6. Continue to inhale deeply.
It's time to take three more deep breaths now that you've let go of any judgments and stories and identified the next move to make. If you become sidetracked, keep using your breath to bring yourself back to the present.
You can use this meditation as a potent strategy to quickly lower your anxiety. You can reduce discomfort and worry by putting aside opinions and anecdotes and concentrating on the reality of the circumstance. Never forget to take the time you need to concentrate yourself and achieve serenity.

Prayer for Anxiety:


I come to you with a heavy heart today to ask for your help in my life because I'm struggling with anxiety. I know that you are the source of control, peace, and calm, so I'm asking you to take away my worries.

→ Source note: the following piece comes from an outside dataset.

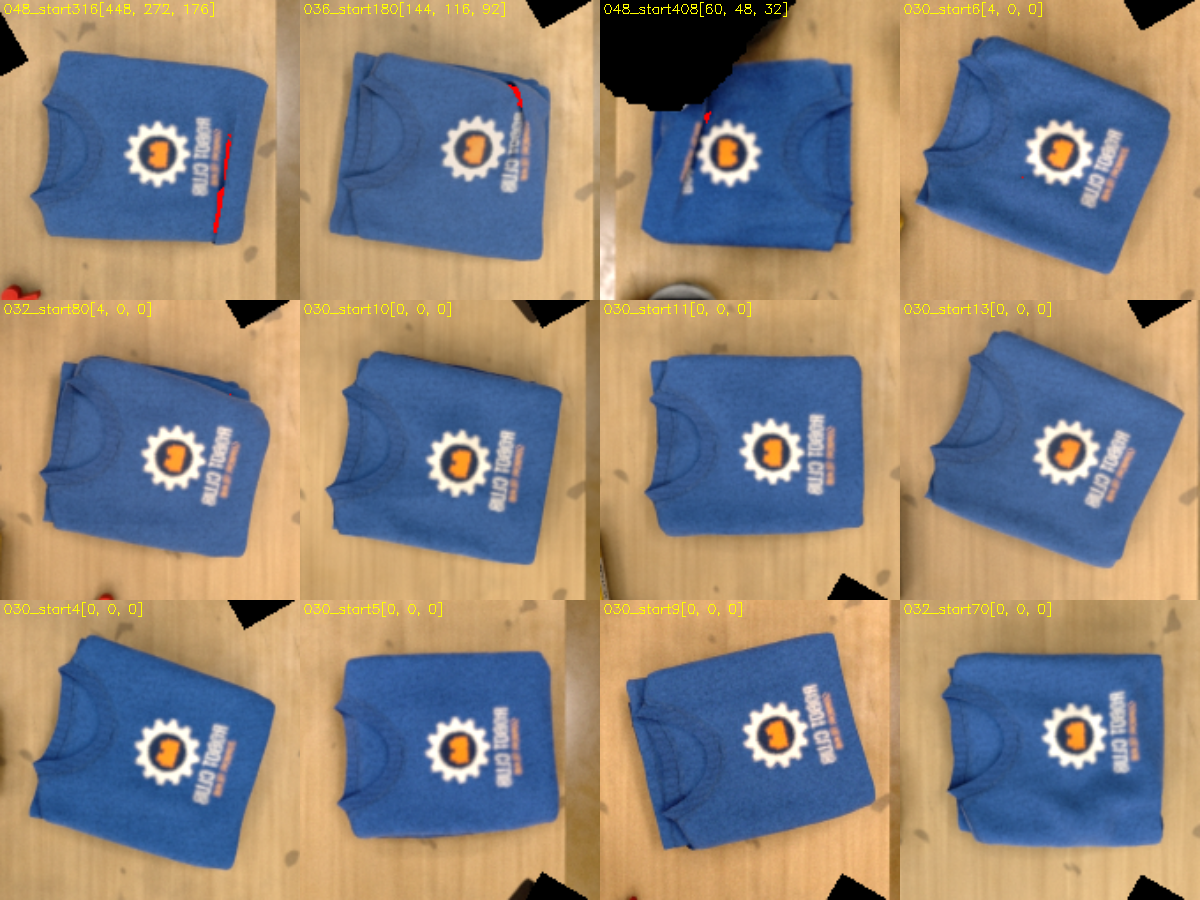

Please bring me rest and life, because anxiety and exhaustion are too much for me to handle. I know how crippling anxiety can be, but I trust in your ability to heal and bring peace.

I ask you to take the worry off of me and give me lightness. I pray that I can find rest for my soul in you.

I talk back to the worry that has taken over my life. I throw it away and pray that it will never come back.

Please take away my anxiety and show me how to deal with it in the real world. May I see the truth about my life and my place in the world, knowing that I am strong and can get through this.

Lastly, I ask you to bless me and give me the strength I need to get over my anxiety and be an overcomer. May my trust in myself and my belief in my ability to get through things get stronger every day.

I appreciate your love, advice, and help.